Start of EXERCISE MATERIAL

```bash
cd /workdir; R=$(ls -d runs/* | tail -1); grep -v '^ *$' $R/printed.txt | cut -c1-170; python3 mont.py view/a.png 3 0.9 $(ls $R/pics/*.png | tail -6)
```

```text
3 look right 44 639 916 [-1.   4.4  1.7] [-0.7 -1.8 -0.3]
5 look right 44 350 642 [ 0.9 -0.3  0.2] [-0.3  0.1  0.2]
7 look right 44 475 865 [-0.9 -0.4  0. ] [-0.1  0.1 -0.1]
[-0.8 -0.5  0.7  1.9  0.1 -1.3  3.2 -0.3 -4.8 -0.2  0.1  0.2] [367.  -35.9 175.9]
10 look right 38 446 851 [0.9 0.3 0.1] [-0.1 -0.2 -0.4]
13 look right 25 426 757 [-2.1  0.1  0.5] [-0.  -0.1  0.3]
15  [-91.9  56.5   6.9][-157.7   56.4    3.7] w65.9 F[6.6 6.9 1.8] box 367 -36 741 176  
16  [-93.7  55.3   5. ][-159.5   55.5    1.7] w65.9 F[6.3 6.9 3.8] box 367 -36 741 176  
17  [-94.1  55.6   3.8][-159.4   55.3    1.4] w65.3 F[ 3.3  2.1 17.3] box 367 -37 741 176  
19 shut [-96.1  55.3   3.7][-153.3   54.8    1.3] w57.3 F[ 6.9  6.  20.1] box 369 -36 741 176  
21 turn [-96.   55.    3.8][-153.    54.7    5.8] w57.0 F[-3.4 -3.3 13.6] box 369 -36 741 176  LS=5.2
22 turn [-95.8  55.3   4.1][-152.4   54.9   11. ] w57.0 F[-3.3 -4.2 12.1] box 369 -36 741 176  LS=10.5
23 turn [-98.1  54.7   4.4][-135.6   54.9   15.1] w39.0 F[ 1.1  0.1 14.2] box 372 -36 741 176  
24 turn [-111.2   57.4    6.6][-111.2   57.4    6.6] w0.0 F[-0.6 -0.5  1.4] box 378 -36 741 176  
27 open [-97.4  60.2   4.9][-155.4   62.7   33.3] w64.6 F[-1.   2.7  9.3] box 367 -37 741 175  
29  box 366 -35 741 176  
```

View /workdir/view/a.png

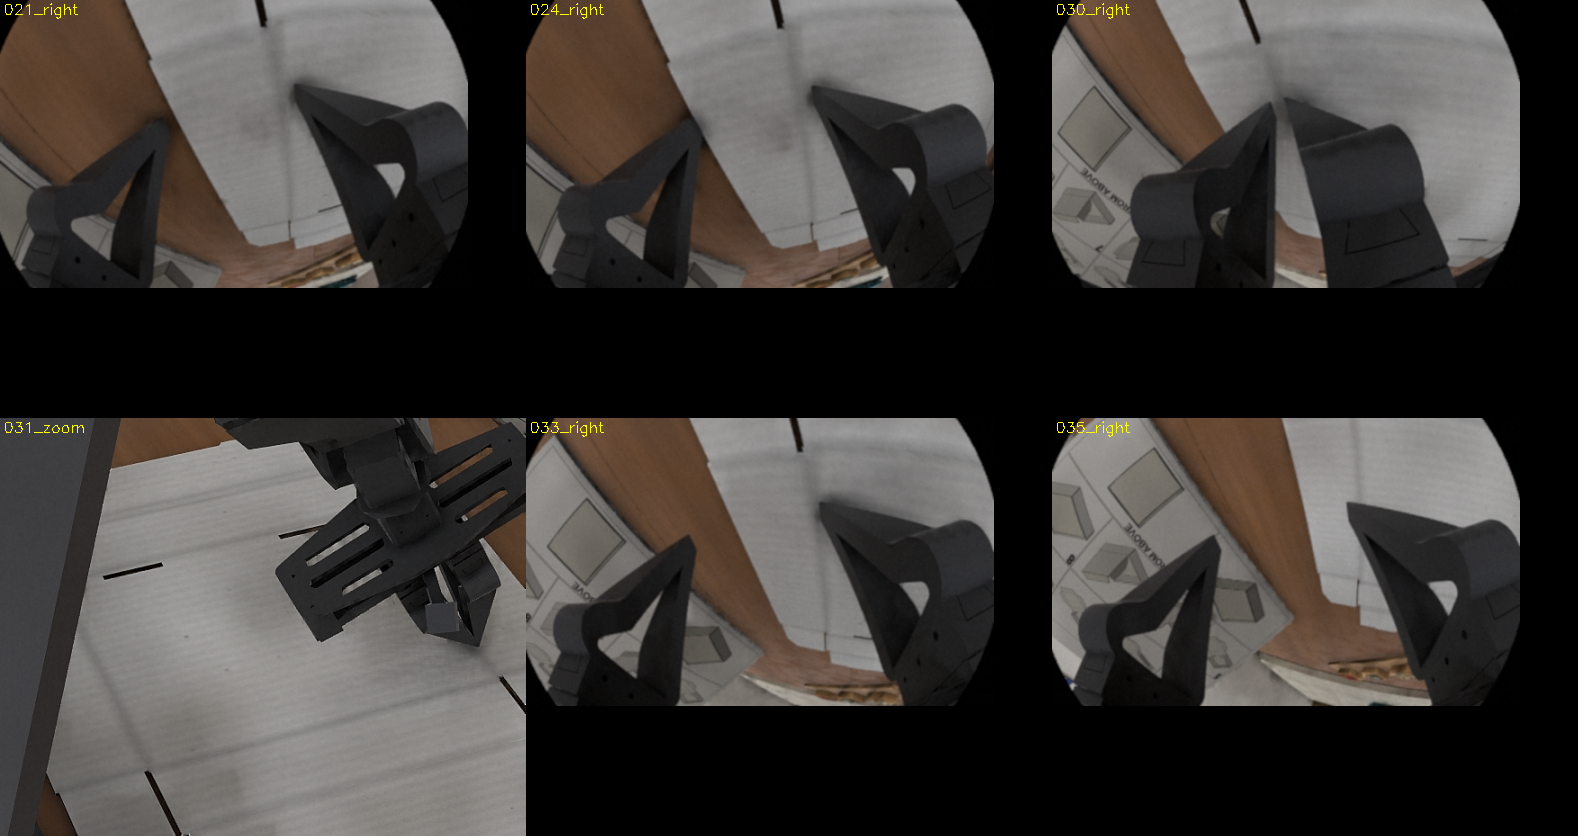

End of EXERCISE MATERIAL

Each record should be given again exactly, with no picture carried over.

```bash
cd /workdir; R=$(ls -d runs/* | tail -1); grep -v '^ *$' $R/printed.txt | cut -c1-170; python3 mont.py view/a.png 3 0.9 $(ls $R/pics/*.png | tail -6)
```

```text
3 look right 44 639 916 [-1.   4.4  1.7] [-0.7 -1.8 -0.3]
5 look right 44 350 642 [ 0.9 -0.3  0.2] [-0.3  0.1  0.2]
7 look right 44 475 865 [-0.9 -0.4  0. ] [-0.1  0.1 -0.1]
[-0.8 -0.5  0.7  1.9  0.1 -1.3  3.2 -0.3 -4.8 -0.2  0.1  0.2] [367.  -35.9 175.9]
10 look right 38 446 851 [0.9 0.3 0.1] [-0.1 -0.2 -0.4]
13 look right 25 426 757 [-2.1  0.1  0.5] [-0.  -0.1  0.3]
15  [-91.9  56.5   6.9][-157.7   56.4    3.7] w65.9 F[6.6 6.9 1.8] box 367 -36 741 176  
16  [-93.7  55.3   5. ][-159.5   55.5    1.7] w65.9 F[6.3 6.9 3.8] box 367 -36 741 176  
17  [-94.1  55.6   3.8][-159.4   55.3    1.4] w65.3 F[ 3.3  2.1 17.3] box 367 -37 741 176  
19 shut [-96.1  55.3   3.7][-153.3   54.8    1.3] w57.3 F[ 6.9  6.  20.1] box 369 -36 741 176  
21 turn [-96.   55.    3.8][-153.    54.7    5.8] w57.0 F[-3.4 -3.3 13.6] box 369 -36 741 176  LS=5.2
22 turn [-95.8  55.3   4.1][-152.4   54.9   11. ] w57.0 F[-3.3 -4.2 12.1] box 369 -36 741 176  LS=10.5
23 turn [-98.1  54.7   4.4][-135.6   54.9   15.1] w39.0 F[ 1.1  0.1 14.2] box 372 -36 741 176  
24 turn [-111.2   57.4    6.6][-111.2   57.4    6.6] w0.0 F[-0.6 -0.5  1.4] box 378 -36 741 176  
27 open [-97.4  60.2   4.9][-155.4   62.7   33.3] w64.6 F[-1.   2.7  9.3] box 367 -37 741 175  
29  box 366 -35 741 176  
```

View /workdir/view/a.png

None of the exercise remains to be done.